Reflecting the diversity of the prokaryotic viruses, the characteristics of the POGs also widely differ. For instance, the size range spans 2 orders of magnitude, from a minimum of 3 proteins from 3 distinct viruses up to 673 proteins from 378 viruses (Fig. 2). However, most of the POGs are small, with a median size of 5 proteins from 5 viruses. The POGs specific to archaeal viruses comprise 60% of the 149 POGs represented in archaeal viruses (mostly genes with uncharacterized functions) and display an identical median size. The other 40%, namely, those shared with bacteriophages, display a median size of 59 proteins in 61 viruses and encompass virion components such as tail and capsid proteins, virulence-related proteins, and typical mobile elements, such as HNH endonucleases. The paralogy level within the POGs is uniformly low, with 95% containing no paralogs, and fewer than 1% contain multiple paralogs.

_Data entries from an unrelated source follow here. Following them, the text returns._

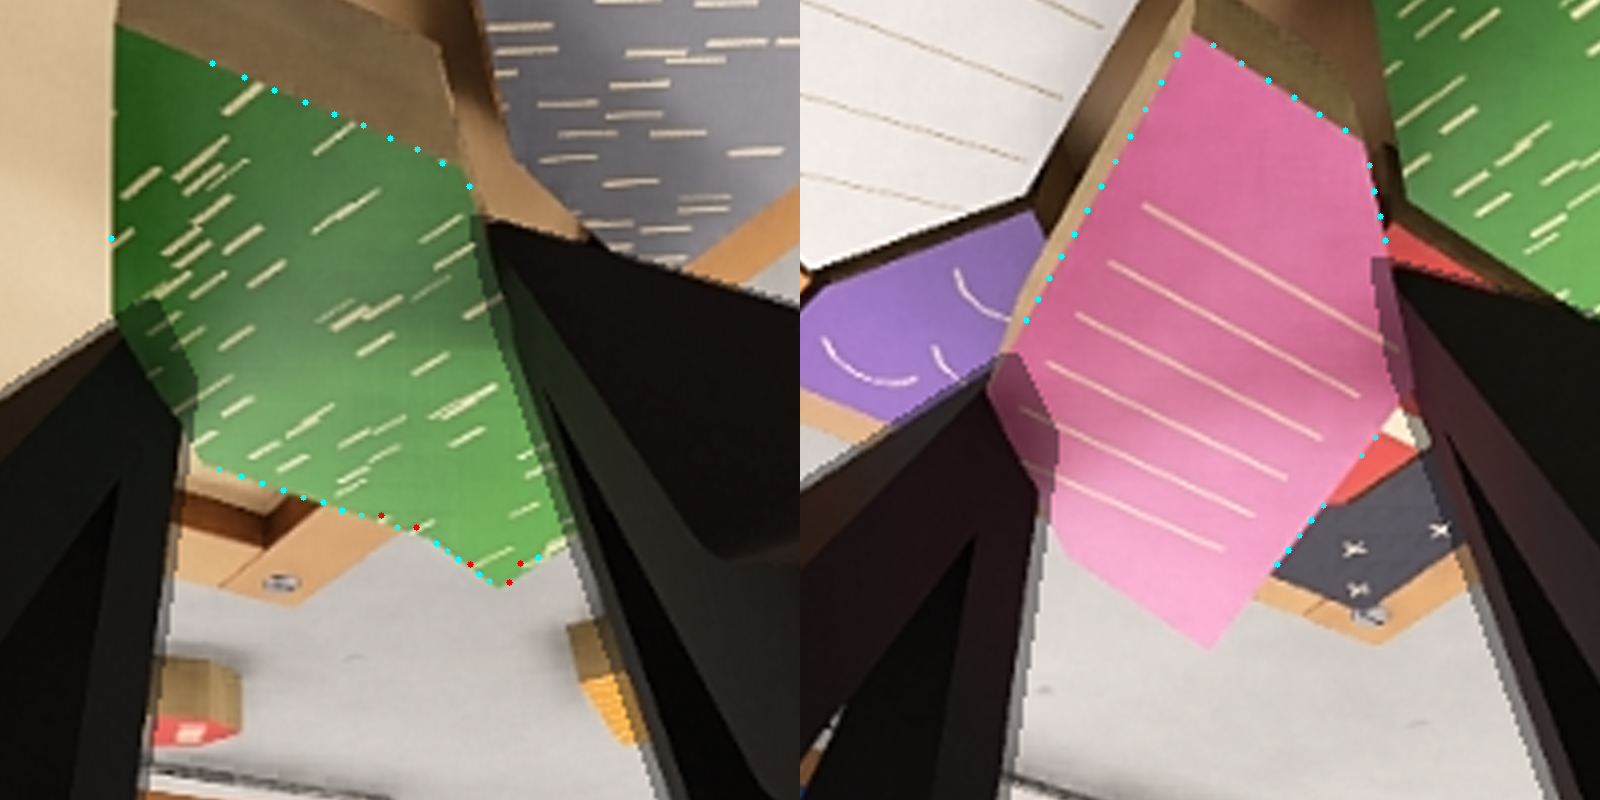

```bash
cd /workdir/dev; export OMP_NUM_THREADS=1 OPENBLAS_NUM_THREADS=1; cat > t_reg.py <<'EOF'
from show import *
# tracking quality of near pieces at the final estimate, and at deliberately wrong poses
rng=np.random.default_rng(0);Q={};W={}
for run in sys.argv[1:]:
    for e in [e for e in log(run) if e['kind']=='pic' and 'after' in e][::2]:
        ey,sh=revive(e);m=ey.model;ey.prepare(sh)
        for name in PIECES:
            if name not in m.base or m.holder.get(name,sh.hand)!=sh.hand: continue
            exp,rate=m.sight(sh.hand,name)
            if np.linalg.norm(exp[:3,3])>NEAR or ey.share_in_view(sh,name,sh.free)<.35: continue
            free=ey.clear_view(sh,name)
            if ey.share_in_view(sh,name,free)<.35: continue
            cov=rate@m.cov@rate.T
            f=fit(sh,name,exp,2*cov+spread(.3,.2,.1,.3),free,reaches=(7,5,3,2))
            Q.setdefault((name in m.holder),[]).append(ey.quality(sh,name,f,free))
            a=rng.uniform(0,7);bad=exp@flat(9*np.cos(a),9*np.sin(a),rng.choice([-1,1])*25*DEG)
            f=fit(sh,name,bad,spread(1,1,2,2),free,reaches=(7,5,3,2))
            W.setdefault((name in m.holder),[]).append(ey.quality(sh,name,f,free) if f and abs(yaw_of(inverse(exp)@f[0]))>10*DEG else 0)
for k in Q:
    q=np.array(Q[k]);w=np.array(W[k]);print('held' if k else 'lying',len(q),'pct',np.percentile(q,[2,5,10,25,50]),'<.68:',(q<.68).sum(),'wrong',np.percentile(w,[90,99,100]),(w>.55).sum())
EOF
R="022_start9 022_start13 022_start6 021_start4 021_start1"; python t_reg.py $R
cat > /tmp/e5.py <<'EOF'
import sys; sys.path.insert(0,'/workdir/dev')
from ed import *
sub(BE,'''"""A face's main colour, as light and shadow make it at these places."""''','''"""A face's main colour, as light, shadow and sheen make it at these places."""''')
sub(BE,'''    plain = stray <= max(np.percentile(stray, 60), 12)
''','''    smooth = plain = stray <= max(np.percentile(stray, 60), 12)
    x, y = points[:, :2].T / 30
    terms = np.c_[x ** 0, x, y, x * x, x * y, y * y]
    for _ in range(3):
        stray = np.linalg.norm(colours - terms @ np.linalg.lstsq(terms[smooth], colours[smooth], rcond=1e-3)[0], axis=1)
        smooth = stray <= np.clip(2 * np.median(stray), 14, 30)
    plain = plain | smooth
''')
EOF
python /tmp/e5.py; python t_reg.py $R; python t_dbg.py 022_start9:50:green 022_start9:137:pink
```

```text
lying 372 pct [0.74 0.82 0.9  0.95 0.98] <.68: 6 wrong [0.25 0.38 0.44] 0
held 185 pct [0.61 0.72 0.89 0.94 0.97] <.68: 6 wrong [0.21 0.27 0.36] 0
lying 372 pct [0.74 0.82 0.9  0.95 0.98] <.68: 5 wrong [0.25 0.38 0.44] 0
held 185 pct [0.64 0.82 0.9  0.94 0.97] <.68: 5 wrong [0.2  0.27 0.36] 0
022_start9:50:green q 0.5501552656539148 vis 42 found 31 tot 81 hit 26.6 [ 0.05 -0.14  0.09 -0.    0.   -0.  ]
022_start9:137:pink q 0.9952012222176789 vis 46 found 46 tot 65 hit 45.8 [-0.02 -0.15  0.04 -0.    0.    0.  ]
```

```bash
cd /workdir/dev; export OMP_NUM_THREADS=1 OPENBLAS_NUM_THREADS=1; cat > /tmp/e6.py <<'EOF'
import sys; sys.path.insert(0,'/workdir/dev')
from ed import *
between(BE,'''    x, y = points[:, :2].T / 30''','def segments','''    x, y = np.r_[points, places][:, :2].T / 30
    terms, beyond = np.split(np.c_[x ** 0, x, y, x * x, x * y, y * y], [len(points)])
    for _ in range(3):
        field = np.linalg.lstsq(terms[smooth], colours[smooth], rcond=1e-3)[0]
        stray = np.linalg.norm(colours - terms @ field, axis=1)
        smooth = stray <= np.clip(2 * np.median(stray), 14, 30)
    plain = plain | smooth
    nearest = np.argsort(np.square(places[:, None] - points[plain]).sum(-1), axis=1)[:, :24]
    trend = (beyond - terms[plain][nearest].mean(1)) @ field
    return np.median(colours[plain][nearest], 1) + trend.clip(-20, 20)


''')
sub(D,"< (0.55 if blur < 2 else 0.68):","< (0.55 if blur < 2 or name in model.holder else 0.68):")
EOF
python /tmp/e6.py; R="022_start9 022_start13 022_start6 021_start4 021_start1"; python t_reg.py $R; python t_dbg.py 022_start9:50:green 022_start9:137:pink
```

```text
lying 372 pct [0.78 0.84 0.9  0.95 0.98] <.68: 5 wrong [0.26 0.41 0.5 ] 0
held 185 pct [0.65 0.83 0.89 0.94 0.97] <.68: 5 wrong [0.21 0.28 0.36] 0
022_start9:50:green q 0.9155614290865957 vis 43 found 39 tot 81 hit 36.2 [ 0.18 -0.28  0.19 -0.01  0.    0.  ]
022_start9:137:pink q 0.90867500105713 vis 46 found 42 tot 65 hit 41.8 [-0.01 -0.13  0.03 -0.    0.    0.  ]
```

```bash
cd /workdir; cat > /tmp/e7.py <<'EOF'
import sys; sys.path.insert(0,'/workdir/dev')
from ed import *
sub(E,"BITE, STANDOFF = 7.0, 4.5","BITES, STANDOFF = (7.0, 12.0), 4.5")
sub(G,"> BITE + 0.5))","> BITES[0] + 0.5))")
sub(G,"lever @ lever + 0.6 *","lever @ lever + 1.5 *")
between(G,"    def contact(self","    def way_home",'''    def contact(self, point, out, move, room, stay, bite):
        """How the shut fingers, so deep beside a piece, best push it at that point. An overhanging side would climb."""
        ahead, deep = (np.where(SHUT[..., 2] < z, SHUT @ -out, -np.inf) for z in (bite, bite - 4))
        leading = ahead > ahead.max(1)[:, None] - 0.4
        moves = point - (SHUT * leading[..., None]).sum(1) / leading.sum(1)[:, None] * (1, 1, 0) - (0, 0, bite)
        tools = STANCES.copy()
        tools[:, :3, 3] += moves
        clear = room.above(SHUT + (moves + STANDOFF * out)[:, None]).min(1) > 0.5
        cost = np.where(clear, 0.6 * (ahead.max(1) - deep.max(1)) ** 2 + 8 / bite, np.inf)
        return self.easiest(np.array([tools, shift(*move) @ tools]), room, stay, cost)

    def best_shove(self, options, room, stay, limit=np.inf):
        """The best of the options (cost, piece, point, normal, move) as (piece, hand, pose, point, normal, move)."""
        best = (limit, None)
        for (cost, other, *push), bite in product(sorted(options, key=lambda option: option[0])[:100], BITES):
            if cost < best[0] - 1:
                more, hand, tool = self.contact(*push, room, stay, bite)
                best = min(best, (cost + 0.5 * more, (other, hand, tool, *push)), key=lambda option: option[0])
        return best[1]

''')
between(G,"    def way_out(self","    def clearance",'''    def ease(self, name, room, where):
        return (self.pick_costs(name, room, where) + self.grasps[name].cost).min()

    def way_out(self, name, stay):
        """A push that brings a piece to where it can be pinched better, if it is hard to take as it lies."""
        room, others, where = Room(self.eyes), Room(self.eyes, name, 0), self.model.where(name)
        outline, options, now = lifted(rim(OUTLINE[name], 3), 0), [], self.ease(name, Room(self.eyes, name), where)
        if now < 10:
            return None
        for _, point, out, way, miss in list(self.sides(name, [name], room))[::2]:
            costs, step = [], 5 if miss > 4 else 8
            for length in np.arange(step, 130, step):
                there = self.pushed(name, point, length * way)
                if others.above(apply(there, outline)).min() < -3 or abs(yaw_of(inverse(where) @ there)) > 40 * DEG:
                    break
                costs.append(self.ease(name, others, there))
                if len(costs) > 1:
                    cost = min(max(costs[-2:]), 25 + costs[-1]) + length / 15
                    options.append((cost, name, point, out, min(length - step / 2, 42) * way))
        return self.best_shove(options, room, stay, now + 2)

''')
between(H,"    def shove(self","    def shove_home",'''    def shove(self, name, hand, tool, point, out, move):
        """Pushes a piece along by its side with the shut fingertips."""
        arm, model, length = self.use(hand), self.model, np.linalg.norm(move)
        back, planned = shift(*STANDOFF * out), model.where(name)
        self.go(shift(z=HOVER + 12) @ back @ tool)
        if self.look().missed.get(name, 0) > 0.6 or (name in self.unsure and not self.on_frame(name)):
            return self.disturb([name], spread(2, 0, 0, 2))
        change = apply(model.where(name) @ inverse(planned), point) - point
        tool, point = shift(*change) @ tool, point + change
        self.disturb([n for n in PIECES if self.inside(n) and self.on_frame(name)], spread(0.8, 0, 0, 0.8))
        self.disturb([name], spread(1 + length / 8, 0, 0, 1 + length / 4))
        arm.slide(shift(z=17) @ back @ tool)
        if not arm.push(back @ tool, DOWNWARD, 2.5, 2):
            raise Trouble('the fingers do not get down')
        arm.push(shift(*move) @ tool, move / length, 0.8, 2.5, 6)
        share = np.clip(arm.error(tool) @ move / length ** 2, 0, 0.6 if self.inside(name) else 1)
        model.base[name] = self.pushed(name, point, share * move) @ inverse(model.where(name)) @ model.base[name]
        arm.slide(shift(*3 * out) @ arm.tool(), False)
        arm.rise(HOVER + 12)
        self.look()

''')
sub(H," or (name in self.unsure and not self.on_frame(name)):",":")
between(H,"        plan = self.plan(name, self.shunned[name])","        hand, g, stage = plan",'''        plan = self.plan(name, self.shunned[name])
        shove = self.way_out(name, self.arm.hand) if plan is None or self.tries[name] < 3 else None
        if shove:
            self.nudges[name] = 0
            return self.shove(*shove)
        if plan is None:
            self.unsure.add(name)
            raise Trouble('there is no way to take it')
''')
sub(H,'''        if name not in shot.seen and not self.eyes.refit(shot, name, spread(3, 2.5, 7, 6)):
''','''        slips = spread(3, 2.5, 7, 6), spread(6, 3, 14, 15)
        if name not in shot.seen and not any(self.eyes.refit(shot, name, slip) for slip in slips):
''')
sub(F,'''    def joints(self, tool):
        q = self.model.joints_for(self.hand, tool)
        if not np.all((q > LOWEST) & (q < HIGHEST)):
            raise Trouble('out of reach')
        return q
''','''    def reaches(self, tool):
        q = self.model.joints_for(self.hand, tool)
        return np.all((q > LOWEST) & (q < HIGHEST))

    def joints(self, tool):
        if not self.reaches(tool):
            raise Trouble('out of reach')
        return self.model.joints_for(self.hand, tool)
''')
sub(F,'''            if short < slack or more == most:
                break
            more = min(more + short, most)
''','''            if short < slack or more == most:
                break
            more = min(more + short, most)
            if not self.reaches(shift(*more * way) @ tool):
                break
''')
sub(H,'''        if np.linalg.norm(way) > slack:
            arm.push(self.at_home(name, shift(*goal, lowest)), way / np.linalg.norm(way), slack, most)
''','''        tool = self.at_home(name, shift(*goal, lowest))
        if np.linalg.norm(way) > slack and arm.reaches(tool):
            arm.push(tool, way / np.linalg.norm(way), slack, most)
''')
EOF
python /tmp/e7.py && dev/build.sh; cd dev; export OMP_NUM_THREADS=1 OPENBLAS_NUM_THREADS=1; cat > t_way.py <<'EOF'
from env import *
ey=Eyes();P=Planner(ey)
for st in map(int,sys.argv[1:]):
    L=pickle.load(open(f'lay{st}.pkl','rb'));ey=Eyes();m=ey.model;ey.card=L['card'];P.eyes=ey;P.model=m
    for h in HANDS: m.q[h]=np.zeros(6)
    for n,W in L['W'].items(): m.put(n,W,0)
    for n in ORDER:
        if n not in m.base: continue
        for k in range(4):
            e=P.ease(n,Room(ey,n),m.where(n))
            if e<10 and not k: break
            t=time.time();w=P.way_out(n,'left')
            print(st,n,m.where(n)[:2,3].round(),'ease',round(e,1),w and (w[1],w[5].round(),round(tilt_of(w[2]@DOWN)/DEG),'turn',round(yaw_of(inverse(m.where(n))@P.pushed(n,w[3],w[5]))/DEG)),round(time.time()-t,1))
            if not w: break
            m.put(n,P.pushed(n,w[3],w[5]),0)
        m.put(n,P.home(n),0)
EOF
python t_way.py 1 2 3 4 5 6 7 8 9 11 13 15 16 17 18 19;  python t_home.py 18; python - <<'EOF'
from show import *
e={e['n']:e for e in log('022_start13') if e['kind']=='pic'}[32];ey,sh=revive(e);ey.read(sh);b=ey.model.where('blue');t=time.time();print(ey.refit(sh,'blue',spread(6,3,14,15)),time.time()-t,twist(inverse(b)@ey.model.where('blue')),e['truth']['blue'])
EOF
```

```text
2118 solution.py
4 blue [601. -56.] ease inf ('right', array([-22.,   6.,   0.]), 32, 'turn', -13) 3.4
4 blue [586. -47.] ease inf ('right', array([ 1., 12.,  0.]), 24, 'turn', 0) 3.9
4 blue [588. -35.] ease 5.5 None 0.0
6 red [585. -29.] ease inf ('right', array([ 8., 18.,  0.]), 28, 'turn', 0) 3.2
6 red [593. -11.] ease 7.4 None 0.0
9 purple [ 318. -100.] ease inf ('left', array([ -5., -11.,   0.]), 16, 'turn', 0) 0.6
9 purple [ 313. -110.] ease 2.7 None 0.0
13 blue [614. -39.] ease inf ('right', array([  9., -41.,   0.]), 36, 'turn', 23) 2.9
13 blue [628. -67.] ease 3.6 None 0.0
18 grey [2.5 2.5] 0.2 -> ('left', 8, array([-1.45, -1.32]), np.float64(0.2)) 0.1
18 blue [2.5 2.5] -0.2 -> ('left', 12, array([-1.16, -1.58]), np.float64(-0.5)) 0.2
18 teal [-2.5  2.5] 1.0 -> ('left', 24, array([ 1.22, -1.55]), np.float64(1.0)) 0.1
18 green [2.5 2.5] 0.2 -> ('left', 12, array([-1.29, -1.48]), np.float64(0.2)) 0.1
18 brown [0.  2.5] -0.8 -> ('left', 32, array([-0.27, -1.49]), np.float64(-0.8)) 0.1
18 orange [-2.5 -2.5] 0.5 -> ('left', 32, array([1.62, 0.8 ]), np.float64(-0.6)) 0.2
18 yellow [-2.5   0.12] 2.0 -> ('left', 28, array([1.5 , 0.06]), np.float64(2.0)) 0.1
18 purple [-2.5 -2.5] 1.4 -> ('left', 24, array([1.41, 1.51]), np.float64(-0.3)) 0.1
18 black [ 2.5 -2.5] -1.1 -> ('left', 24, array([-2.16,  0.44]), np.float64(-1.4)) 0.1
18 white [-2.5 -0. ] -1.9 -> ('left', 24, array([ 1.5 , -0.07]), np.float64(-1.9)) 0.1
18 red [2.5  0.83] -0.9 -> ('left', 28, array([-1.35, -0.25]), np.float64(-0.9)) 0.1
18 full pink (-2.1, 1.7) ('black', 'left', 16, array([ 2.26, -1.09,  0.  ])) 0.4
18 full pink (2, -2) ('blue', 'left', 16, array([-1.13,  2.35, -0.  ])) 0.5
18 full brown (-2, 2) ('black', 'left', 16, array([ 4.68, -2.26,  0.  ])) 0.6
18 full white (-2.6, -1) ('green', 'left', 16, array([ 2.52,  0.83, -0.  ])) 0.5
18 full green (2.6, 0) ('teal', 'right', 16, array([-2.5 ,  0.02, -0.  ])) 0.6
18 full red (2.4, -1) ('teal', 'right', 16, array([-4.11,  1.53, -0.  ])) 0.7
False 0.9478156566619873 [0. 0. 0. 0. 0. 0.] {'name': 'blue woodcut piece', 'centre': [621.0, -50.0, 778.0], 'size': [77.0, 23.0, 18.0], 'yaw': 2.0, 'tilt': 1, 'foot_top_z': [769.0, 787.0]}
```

However, a small number of POGs are (relatively) paralog rich, such as a POG that consists of HNH endonucleases that are present in multiple copies per genome in a third of its member viruses, up to a maximum of 8 copies in Salmonella phage PVP-SE1 and 8 and 7 copies of phytanoyl-coenzyme A (CoA)-dioxygenases in two cyanophages, Prochlorococcus phage P-SSM2 and Synechococcus phage S-SSM7, respectively (30). In these properties, the updated POGs are similar to the previous set (24), although a slight increase in genome coverage with the POGs was observed, as expected due to increases in the depth (number of genomes) and breadth (widely diverse viruses) of genomic sampling.
Despite the increased density of genomic sampling, no POG was found in more than 37% of the 1,027 virus genomes (Fig. 3). This is in contrast to the conserved gene families of the bacterial and archaeal orthologous clusters, where several proteins are found to be nearly universally present in 100% of all cellular organisms, and in general overall levels of coverage are ~75 to 90% (for instance, 88% of archaeal COGs are found in 41 archaeal genomes) (28, 29). Furthermore, the gene frequency plot for prokaryotes shows a tripartite distribution, with a conserved core found in nearly all organisms under study, a smaller and nearly log-linearly growing shell of genes conserved in a varied number of organisms, and a numerically dominant cloud of genes that are present in only a small number of genomes (31). In the COGs shared between bacteria and archaea, the core consists mostly of the protein components of the translation apparatus, whereas within each prokaryotic domain the core incorporates additional genes, such as those encoding components of the transcription and replication machineries. Conversely, although prokaryotic viruses have a large number of gene families shared among a relatively small number of organisms, they conspicuously lack any semblance of a universal core or even much of a shell, with only 8 genes shared by ≥25% of the 1,027 virus genomes (Fig. 3). The lack of POGs shared among many diverse virus groups suggests that evolution of viruses is substantially distinct from the evolution of their cellular hosts. More specifically, evolution of both cellular life forms and viruses combines tree-like (vertical, from ancestor-to-descendant) and network-like (gene exchange) components (32). Although tree-like evolution might dominate for tight groups of viruses, such as T4-like phages (33), among more distant viruses the network component dominates, with no single underlying tree being detectable (15, 34).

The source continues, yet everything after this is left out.